Борьба окончилась через год после того, как Тоня родила. Касьян Романович позвонил из Мурманска и сообщил, что Наташенька умерла от какого-то женского заболевания, пока он был в рейсе. На похороны Тоня не поехала — сослалась на то, что не с кем оставить ребенка. Подробности материной болезни она знать не хотела. Скорее всего, та умерла от очередного подпольного аборта. Тоня знала, что она делала их чуть не каждый раз, когда муж уходил в плавание — то от него, то от какого-нибудь случайного любовника.
Она не ждала материной смерти, но и не опечалилась ею. Она просто хотела забыть ее — и забыла.
Тоня собиралась назвать сына в память папы, но почему-то не смогла этого сделать. Она и сама не знала, что остановило ее, когда она пришла в загс, чтобы выписать свидетельство о рождении. То, что папино имя совпадало с именем Кастуся? Нет, все-таки совсем другое…

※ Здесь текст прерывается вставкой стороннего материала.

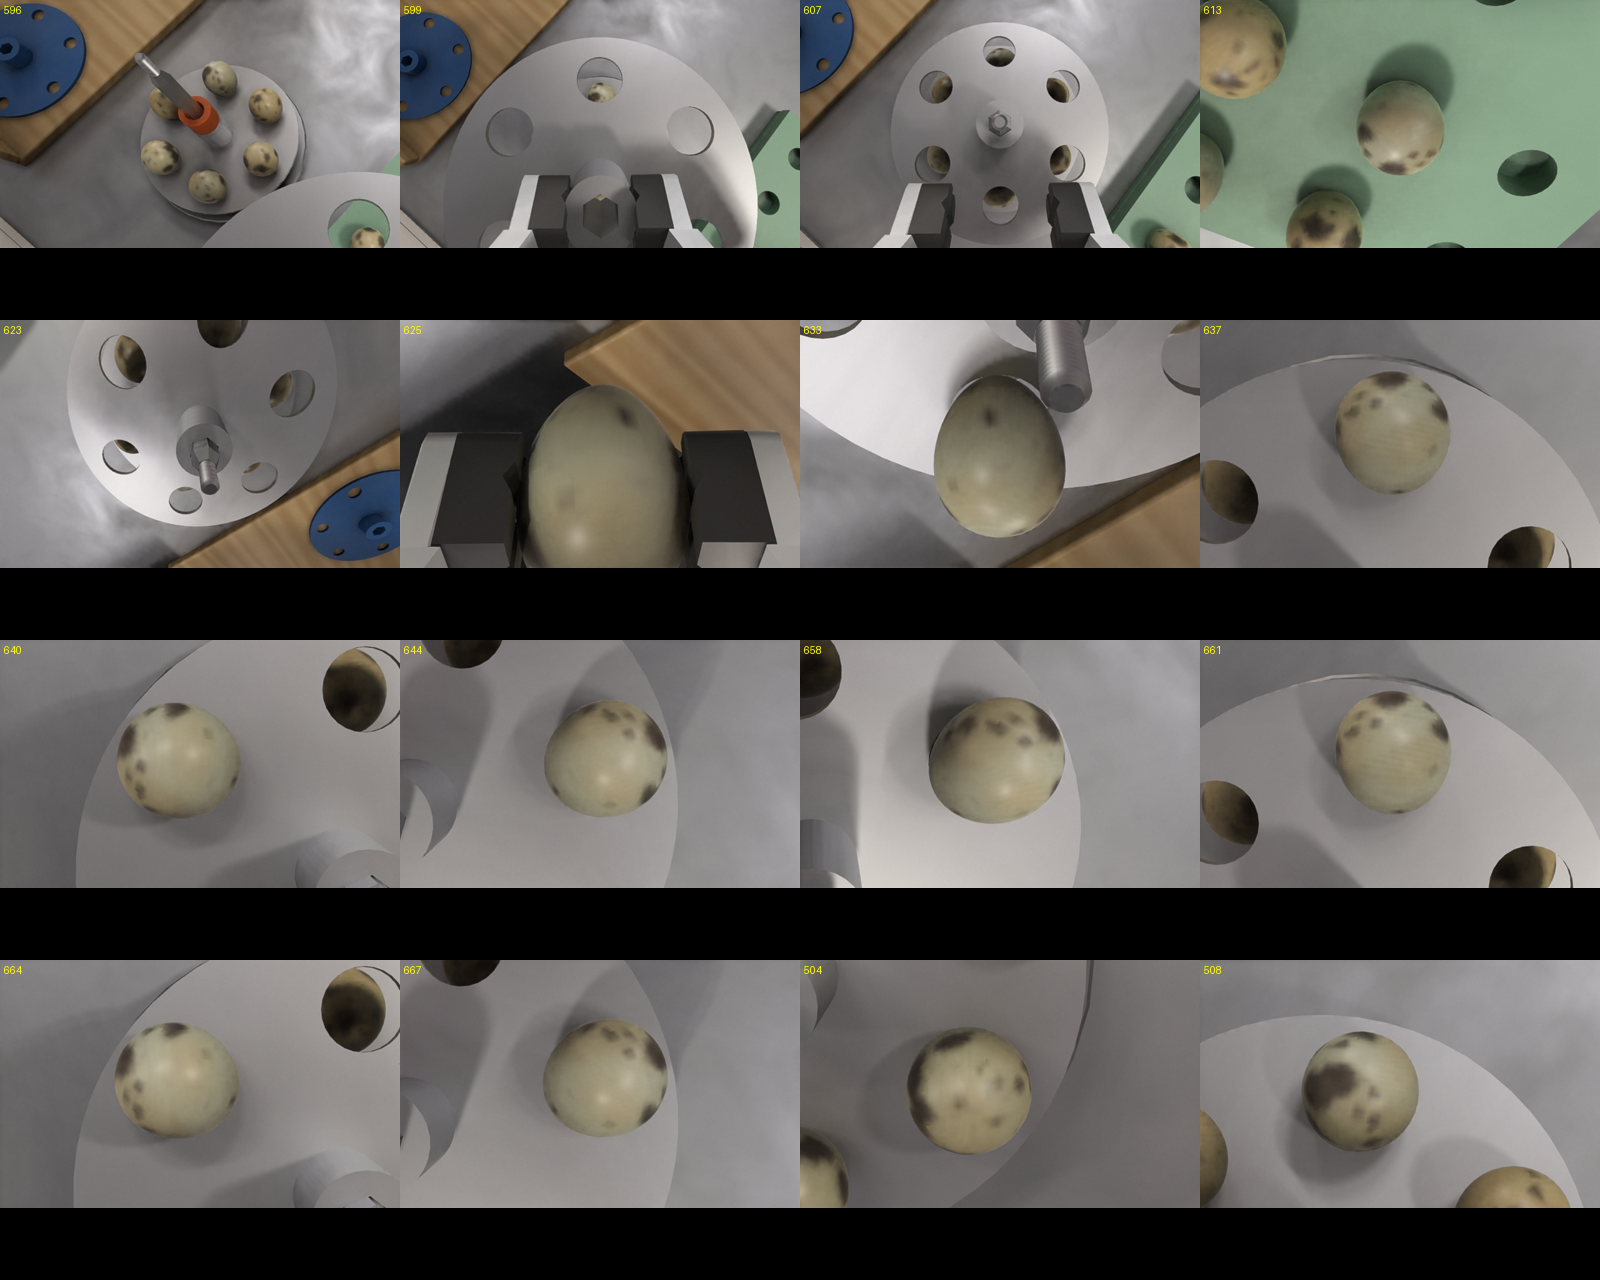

Когда регистраторша спросила, какое имя записывать ребенку, Тоне вдруг представились папины глаза — ясно, близко, со всем их глубоким, неизбывным несчастьем, — и словно стена встала у нее в груди.
Она уже попросила однажды для себя такой же судьбы, как у папы, в вечер накануне отъезда матери, она обменяла возможность счастья на ее отъезд, и эта просьба сбылась. И потому она не хотела определять судьбу своего сына ни в чем. Просто боялась этого, чувствуя в себе несчастье, о котором, по сути, сама попросила.
— Так как записывать будем, мамаша? — поторопила ее недовольная регистраторша. — Не задерживайте людей, дома надо было думать.
— Пишите… Сергеем пишите, — сказала Тоня.
Имя было ничье, просто имя, услышанное в первом послеродовом полубреду как обещание небесной защиты для ее ребенка.
— В графе «отец» прочерк ставим, — с каким-то даже удовольствием сказала регистраторша. — И о чем вы только думали, не понимаю! Отчество какое писать?
— Константинович.
— Как у вас? —Да.
— Фамилию не спрашиваю. Поскольку вы мать-одиночка, а отцовство не признано и не установлено судом, можно только вашу. Значит, Ермолов Сергей Константинович, так и записываем.
В пять лет Сережа решительно взял у мамы из рук сумку в магазине, куда они зашли по дороге из детского сада.
— Сереженька, она для тебя тяжелая, — попыталась возразить Тоня. — Смотри, мы же и сахар купили, и хлеб, и крупу.
— А тебе нельзя сумки носить, — заявил он.
— Почему же мне нельзя? Кто тебе такое сказал? — удивилась Тоня.
— Тетя Иришка сказала, что у тебя сердце болит. И женщине вообще нельзя поднимать ничего тяжелее сигареты.
— Это тебе тоже Иришка сказала? — засмеялась Тоня.
— Без меня больше в магазин не ходи, — сказал он. И пригрозил: — А то ничего есть не буду.
Иришка долго хохотала, узнав, какие последствия имели слова, которые она как сказала однажды Сереженьке, так тут же и забыла.